Una escena en apariencia excéntrica si no fuera porque después de hacer números, he llegado a la siguiente conclusión: todos tenemos más muertos vivientes que difuntos reales. Sin embargo nadie habla de los cadáveres vivos que va dejando por el camino. Pero mucho menos del cementerio en el cual se encuentran. La razón es obvia: el ser humano solo entierra a sus muertos, no a sus víctimas.
Hoy es un día de celebración, porque, siendo exepcionalmente optimista, puedo afirmar que he tenido la inmensa suerte de darme cuenta antes de tiempo, hecho que me permitirá irme un poco menos engañado de lo que me temo, haremos todos.
La experiencia me ha hecho admirar aún más a todas esas personas vocacionales y solitarias que un día se dieron cuenta que la soledad elegida es mucho menos efímera, interesada y tóxica que las dinámicas que existen en las relaciones de grupos. Porque hay yenas humanas que se alimentan de las vísceras de su misma manada. Tal vez ese reconocimiento y esa constatación, sea una de las razones por las cuales, cada día me importa menos morir solo. Si eso supone hacerlo en paz y sin ningún sospechoso al lado, me iría desde luego más limpio y tranquilo.
A lo largo de mi vida puedo decir que llevo alimentadas, varias manadas de yenas. Sus ataques nunca son solitarios. Para ello suelen tramar con alguna compañera su plan de ataque, después de marcar a su presa. Suelen elegir la noche o las oscuridades del día para emitir esos aullidos-ladridos, tan peculiares y característicos, que se parecen a los de una risotada macabra humana; gritos gracias a los cuales mantienen la cohesión de la manada.
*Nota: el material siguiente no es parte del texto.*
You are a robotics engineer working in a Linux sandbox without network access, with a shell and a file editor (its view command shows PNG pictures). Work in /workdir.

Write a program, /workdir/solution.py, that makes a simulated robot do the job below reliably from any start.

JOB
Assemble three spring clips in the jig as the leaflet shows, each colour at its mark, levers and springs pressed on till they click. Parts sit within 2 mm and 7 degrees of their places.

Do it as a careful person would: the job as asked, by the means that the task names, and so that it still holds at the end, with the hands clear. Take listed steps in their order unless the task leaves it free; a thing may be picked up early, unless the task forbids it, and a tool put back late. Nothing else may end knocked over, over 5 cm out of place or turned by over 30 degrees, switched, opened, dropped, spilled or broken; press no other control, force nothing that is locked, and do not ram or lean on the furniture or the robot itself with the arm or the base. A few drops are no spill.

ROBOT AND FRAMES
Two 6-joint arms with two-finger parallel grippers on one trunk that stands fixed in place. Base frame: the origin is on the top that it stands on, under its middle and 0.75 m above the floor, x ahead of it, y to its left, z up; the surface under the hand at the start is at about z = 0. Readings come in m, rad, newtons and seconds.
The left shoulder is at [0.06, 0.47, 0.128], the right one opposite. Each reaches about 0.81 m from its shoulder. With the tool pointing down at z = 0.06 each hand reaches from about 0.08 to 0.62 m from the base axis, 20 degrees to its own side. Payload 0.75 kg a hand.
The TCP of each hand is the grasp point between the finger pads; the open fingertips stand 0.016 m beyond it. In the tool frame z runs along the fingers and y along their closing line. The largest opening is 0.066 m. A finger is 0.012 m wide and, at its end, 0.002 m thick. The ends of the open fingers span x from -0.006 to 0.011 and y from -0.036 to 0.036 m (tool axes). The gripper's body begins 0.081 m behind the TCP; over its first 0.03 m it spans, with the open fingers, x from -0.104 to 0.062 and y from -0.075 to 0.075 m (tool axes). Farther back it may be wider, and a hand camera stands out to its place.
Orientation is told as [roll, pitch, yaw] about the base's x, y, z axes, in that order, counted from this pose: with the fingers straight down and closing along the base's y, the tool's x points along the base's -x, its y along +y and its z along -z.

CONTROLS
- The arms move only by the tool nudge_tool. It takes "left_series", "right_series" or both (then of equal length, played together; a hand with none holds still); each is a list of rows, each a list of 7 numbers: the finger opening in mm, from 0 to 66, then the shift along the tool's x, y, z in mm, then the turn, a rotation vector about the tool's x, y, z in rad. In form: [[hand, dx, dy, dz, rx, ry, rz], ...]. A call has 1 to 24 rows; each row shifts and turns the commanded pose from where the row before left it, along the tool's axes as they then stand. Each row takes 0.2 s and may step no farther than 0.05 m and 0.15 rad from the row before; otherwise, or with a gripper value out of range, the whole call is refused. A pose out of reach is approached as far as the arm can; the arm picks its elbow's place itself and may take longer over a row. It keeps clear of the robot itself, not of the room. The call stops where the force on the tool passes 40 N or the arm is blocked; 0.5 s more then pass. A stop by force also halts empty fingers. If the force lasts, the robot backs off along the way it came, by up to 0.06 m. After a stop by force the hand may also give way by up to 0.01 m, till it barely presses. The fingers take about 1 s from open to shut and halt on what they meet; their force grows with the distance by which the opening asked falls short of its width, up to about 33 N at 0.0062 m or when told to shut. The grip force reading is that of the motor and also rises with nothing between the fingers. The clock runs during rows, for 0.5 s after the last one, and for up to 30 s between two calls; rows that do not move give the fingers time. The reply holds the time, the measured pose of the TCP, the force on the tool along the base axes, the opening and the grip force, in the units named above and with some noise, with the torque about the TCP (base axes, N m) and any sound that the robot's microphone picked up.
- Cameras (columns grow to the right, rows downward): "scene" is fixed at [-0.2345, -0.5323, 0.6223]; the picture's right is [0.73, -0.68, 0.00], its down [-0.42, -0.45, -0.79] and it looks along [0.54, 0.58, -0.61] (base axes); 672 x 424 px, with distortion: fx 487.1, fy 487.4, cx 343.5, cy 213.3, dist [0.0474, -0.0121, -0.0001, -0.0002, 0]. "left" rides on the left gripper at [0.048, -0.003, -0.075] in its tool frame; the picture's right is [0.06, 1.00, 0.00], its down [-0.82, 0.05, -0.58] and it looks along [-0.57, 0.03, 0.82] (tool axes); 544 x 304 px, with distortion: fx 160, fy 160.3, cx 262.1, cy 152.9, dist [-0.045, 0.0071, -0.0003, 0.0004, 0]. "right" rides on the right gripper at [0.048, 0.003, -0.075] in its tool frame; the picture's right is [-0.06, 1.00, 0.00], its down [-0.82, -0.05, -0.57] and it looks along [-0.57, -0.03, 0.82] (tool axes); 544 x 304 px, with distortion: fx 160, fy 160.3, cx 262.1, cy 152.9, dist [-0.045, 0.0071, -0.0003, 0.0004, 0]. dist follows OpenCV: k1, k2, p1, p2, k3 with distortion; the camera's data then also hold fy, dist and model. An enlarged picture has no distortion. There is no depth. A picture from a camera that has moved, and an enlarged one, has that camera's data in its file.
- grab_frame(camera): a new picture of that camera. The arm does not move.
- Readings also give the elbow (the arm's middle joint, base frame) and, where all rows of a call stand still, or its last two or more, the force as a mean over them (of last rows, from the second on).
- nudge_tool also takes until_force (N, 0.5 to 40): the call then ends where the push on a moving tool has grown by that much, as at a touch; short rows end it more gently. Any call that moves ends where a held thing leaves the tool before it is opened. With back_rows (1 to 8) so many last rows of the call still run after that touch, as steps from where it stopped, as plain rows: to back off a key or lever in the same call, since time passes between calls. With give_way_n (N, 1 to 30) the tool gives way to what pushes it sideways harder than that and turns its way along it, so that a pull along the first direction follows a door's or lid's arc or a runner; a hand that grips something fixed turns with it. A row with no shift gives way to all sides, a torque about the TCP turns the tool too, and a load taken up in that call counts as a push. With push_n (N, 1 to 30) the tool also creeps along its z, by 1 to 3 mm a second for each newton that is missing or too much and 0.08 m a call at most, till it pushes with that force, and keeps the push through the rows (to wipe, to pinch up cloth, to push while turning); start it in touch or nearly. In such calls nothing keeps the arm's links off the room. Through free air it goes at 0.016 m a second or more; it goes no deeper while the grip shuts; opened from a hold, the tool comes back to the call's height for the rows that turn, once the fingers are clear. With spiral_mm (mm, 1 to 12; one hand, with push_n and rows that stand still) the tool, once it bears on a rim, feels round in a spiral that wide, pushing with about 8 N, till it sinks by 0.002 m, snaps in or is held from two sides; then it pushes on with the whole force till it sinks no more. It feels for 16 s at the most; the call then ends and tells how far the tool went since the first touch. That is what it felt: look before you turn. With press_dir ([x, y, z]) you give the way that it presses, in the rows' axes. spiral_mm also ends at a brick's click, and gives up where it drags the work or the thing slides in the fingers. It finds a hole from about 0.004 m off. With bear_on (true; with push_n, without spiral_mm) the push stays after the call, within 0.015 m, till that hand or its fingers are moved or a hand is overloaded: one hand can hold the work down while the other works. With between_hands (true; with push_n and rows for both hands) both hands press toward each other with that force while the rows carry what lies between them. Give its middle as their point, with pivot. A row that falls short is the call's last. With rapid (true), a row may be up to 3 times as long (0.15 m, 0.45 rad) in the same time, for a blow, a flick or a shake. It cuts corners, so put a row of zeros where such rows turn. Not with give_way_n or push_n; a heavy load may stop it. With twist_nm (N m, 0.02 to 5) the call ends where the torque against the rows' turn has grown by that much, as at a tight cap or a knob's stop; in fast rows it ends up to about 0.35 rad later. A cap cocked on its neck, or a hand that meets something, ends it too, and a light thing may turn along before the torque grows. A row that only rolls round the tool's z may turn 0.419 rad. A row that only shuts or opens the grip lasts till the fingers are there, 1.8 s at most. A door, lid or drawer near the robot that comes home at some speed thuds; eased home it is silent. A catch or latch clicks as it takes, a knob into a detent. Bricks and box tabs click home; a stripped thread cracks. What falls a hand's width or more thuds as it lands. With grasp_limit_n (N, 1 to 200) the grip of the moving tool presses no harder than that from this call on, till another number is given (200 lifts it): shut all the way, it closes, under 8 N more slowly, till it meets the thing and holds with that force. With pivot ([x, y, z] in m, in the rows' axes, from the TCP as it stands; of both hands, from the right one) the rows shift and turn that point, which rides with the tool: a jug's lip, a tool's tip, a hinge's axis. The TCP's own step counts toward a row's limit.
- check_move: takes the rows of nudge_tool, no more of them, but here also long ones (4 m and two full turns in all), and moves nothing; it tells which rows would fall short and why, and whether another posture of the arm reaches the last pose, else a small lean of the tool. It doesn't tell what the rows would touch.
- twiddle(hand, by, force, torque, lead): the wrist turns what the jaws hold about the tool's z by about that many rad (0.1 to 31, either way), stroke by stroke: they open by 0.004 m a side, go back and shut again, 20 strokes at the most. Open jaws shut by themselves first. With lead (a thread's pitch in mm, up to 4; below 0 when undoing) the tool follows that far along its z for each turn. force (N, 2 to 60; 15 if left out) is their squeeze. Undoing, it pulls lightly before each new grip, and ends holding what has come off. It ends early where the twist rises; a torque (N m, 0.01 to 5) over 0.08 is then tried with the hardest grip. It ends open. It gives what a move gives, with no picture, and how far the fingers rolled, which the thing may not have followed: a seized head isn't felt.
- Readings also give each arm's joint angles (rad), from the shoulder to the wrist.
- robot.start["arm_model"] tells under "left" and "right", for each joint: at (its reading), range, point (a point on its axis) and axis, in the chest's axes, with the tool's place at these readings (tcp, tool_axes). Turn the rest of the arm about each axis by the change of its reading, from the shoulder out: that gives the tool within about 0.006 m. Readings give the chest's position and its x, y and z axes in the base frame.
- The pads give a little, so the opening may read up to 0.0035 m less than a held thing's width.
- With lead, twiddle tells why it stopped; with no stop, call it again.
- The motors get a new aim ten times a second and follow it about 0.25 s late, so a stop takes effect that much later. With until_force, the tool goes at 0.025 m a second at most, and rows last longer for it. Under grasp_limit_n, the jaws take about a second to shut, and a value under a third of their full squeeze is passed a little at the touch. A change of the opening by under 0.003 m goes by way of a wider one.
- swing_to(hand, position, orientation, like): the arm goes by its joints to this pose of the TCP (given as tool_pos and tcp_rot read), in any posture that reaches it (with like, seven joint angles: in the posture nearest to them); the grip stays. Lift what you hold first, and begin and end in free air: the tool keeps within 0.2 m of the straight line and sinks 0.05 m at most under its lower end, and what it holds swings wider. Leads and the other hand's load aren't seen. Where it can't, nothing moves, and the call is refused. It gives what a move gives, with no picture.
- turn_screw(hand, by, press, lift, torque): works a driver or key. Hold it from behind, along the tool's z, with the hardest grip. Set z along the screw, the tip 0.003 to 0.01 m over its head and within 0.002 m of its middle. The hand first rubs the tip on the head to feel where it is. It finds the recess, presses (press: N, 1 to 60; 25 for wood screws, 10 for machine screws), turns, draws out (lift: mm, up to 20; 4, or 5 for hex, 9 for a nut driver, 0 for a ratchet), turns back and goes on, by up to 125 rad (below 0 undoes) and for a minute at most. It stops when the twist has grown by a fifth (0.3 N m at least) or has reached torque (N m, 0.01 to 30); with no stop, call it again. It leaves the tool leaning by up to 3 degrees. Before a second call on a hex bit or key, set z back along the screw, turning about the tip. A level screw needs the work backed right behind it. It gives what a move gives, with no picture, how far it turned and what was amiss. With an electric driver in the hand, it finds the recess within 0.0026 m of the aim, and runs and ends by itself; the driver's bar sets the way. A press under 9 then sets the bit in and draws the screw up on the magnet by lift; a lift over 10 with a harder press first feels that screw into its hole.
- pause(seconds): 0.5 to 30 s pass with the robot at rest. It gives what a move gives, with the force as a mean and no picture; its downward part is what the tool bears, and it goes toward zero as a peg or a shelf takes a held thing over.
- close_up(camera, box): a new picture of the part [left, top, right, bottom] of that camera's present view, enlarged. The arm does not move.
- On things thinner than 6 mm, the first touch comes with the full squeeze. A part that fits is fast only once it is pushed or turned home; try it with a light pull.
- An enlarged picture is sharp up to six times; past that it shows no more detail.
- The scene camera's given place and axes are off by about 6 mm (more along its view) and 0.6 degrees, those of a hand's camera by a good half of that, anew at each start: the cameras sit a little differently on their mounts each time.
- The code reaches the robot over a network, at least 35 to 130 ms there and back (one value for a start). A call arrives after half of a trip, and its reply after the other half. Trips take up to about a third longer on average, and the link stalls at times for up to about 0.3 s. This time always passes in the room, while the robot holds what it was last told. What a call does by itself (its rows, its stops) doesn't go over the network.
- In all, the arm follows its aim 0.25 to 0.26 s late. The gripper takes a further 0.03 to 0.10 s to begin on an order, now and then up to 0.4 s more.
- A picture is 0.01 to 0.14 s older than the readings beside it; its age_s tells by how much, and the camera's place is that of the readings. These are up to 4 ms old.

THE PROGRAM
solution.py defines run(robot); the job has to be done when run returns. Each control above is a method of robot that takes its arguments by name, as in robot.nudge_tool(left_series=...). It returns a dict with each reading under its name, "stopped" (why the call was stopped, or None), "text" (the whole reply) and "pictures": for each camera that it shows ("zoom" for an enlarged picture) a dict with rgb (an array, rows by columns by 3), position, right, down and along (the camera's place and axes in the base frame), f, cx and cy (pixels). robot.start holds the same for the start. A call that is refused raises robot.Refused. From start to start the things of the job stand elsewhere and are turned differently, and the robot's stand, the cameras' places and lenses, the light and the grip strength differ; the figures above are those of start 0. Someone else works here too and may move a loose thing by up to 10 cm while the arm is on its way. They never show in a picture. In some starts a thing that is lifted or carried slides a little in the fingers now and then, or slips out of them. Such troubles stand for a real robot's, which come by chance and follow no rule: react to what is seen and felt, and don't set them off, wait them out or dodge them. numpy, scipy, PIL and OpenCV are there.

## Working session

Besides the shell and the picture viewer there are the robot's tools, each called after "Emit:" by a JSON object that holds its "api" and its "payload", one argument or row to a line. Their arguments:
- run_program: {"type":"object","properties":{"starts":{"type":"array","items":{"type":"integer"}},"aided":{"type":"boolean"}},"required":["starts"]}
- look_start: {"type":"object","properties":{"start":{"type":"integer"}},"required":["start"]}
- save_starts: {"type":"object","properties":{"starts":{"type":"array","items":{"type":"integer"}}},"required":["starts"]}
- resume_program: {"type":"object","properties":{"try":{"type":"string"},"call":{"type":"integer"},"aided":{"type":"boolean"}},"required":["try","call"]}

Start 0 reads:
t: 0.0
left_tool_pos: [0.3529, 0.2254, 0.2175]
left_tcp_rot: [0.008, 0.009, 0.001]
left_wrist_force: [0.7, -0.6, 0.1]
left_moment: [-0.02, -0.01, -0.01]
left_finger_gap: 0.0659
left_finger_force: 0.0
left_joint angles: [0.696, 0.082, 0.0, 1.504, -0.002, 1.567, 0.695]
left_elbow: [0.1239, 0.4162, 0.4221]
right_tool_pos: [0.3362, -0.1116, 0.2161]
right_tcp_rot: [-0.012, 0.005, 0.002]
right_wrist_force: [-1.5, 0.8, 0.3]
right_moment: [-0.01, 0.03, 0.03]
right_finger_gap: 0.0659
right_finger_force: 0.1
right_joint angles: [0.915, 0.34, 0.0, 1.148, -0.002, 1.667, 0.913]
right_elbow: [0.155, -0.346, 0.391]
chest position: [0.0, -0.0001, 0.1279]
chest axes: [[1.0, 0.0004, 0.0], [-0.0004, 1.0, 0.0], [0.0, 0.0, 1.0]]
Esa es la forma que tienen de "llenar" su estómago, y la actividad a la cual se ven en la necesidad de recurrir, con objeto de dotar a su vida de su mayor sentido.
Nada pues de lamentos. Me considero un ser privilegiado. Gracias a la calidad de mis proteínas, tan demandadas como enriquecedoras, para estos tiernos y adorables animalitos, hoy puedo seguir escuchando los cuchicheos y chillidos que emiten, mientras devoran mi carne y rebañan, como buenas carroñeras que son, mis huesos.
Y eso, para un amante de los animales, constituye una obra de amor inconmensurable, gracias a la cual, consigo saciar su hambre de odio.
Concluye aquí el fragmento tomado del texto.